The Board unanimously adopted the Administrative Law Judge’s conclusion that the Respondent violated Section 8(a)(5) and (1) by withdrawing recognition from the Union and by subsequently failing and refusing to recognize and bargain with the Union as the exclusive collective-bargaining representative of the unit employees.  The Board affirmed that the Respondent recognized the Union, bargained, and then stopped bargaining and withdrew recognition, thereby waiving its right to invoke the test-of-certification procedures.  The Board also adopted the judge’s conclusion that the Respondent unlawfully failed to provide information requested by the Union, unlawfully changed terms and conditions of employment, and unlawfully denied an employee a Weingarten representative. 

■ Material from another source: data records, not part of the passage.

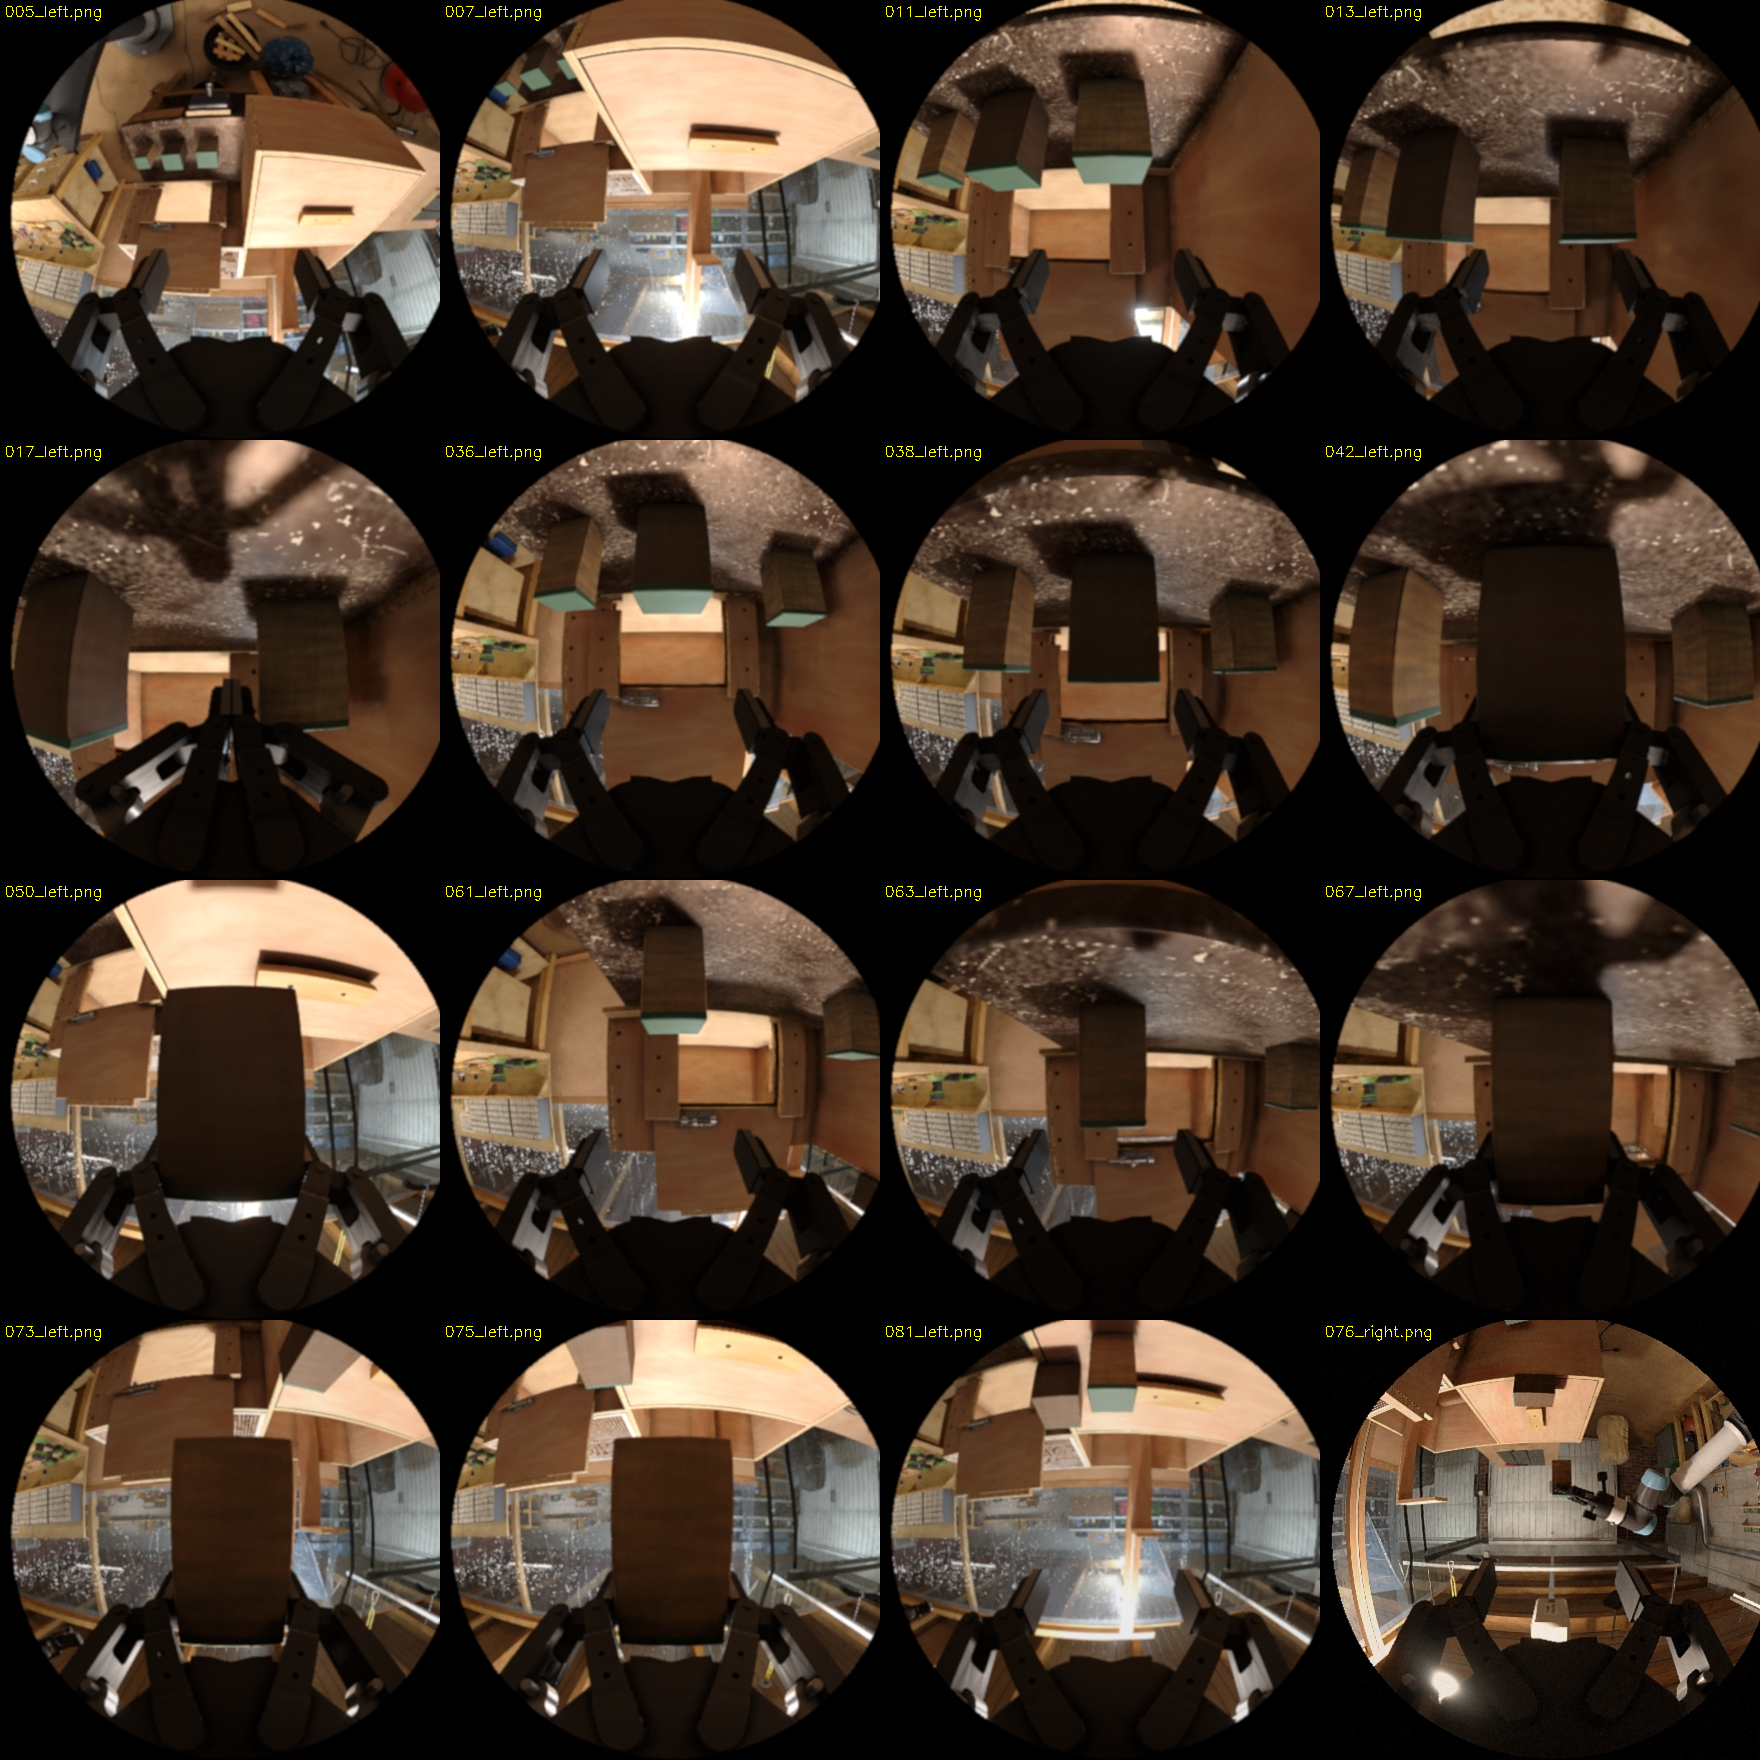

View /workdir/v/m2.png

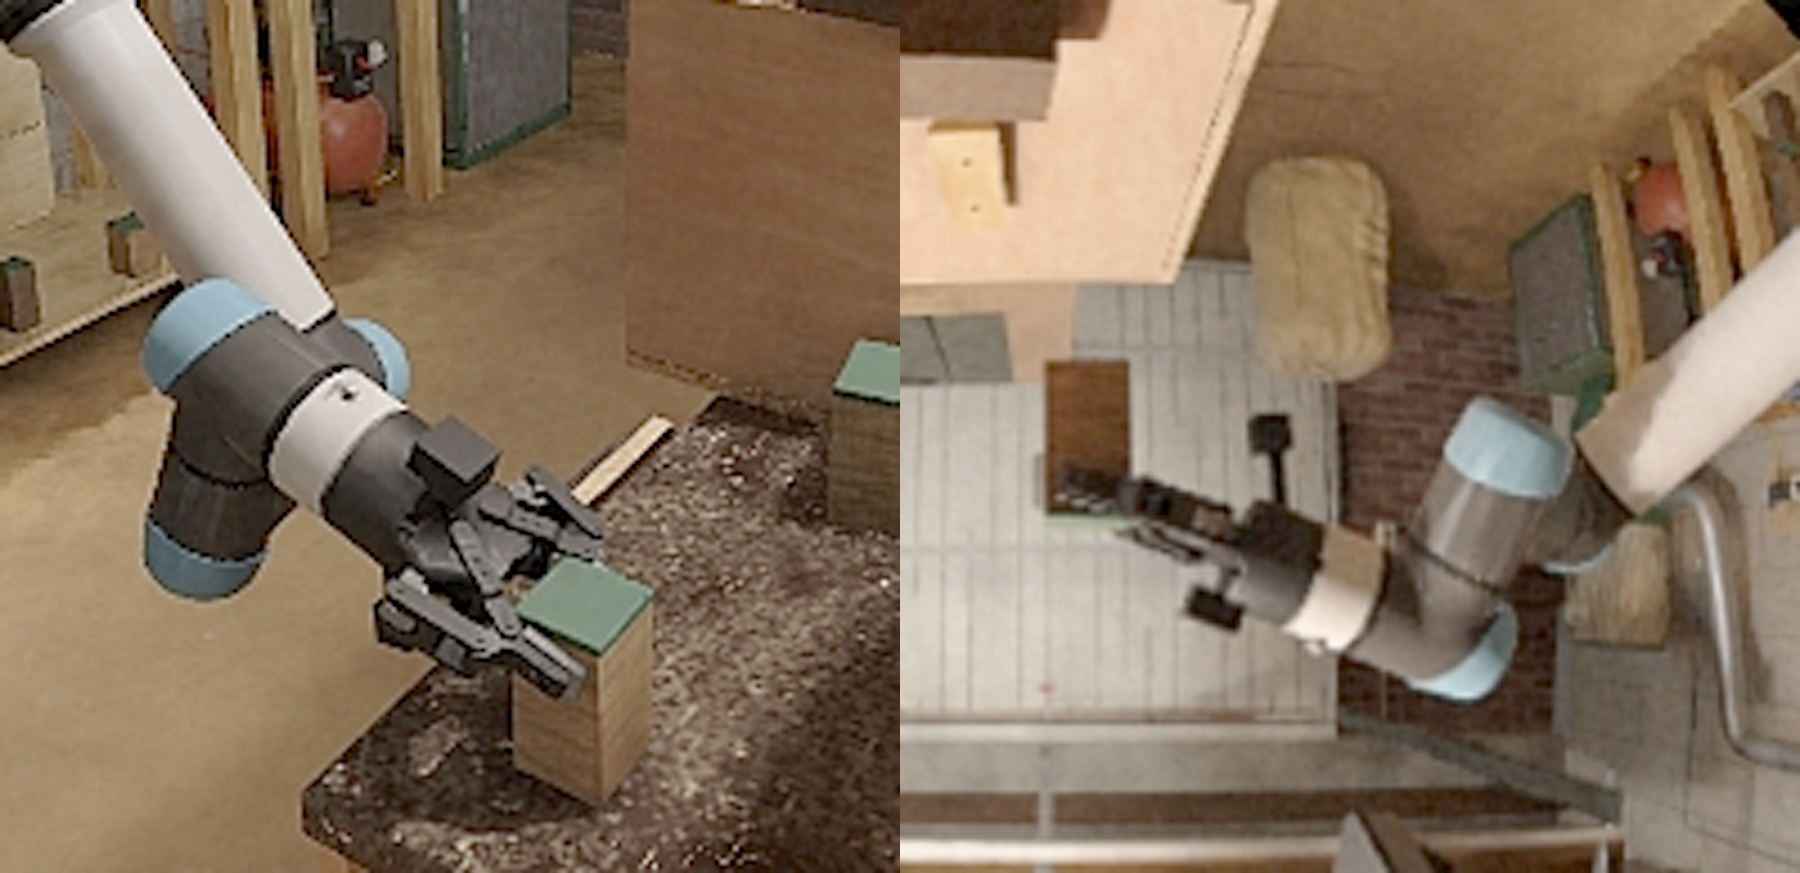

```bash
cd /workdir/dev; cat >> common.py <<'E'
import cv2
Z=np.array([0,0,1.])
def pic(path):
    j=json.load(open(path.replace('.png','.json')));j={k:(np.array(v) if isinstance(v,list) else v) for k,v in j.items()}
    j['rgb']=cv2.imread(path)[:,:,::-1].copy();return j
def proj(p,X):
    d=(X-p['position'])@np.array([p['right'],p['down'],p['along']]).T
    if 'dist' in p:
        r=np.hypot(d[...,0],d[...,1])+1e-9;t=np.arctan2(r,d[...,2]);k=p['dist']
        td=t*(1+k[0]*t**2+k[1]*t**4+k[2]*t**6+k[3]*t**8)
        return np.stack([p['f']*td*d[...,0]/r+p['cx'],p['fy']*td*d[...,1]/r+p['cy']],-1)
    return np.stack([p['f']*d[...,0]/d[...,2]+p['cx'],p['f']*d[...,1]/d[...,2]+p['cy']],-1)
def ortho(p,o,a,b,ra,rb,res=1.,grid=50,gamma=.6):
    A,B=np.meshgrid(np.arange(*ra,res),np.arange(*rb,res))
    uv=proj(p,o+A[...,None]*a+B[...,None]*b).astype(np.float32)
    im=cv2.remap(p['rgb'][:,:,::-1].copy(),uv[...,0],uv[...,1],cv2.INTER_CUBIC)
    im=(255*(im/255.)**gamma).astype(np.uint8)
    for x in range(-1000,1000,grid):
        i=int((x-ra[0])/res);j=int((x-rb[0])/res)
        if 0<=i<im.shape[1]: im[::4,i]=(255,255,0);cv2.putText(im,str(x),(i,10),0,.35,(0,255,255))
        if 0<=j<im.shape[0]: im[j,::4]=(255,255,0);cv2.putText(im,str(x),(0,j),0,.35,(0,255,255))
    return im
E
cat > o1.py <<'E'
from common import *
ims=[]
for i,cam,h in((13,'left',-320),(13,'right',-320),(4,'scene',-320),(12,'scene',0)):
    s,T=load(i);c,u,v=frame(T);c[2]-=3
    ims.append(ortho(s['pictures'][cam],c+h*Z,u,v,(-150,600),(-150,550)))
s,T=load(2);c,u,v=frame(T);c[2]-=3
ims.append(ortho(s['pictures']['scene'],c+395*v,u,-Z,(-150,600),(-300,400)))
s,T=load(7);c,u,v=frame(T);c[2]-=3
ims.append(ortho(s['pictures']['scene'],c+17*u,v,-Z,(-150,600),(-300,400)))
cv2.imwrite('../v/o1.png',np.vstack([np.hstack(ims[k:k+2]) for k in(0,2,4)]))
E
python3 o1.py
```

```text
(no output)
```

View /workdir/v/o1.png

A Board majority (Members Kaplan and Emanuel; Member McFerran, dissenting) reversed the judge’s conclusion that a supervisor unlawfully threatened an employee by informing the employee that, union or no union, he would run his department as he saw fit.  The Board majority found that the statement was too vague to constitute a threat of futility.  The same majority also reversed the judge’s conclusion that the Respondent discriminatorily altered the schedule of an environmental services employee in retaliation for protected activity.  The majority held that there was an inadequate basis to infer that the Employer had knowledge of and bore animus toward the employee’s protected activity.  Dissenting, Member McFerran agreed with the judge that the circumstantial evidence warranted an inference of knowledge and unlawful motivation.  Finally, the majority also reversed (Member McFerran dissenting) the judge’s notice-reading remedy.

Charges filed by National Union of Healthcare Workers (NUHW).  Administrative Law Judge Sharon Levinson Steckler issued her decision on February 28, 2018.  Members McFerran, Kaplan, and Emanuel participated.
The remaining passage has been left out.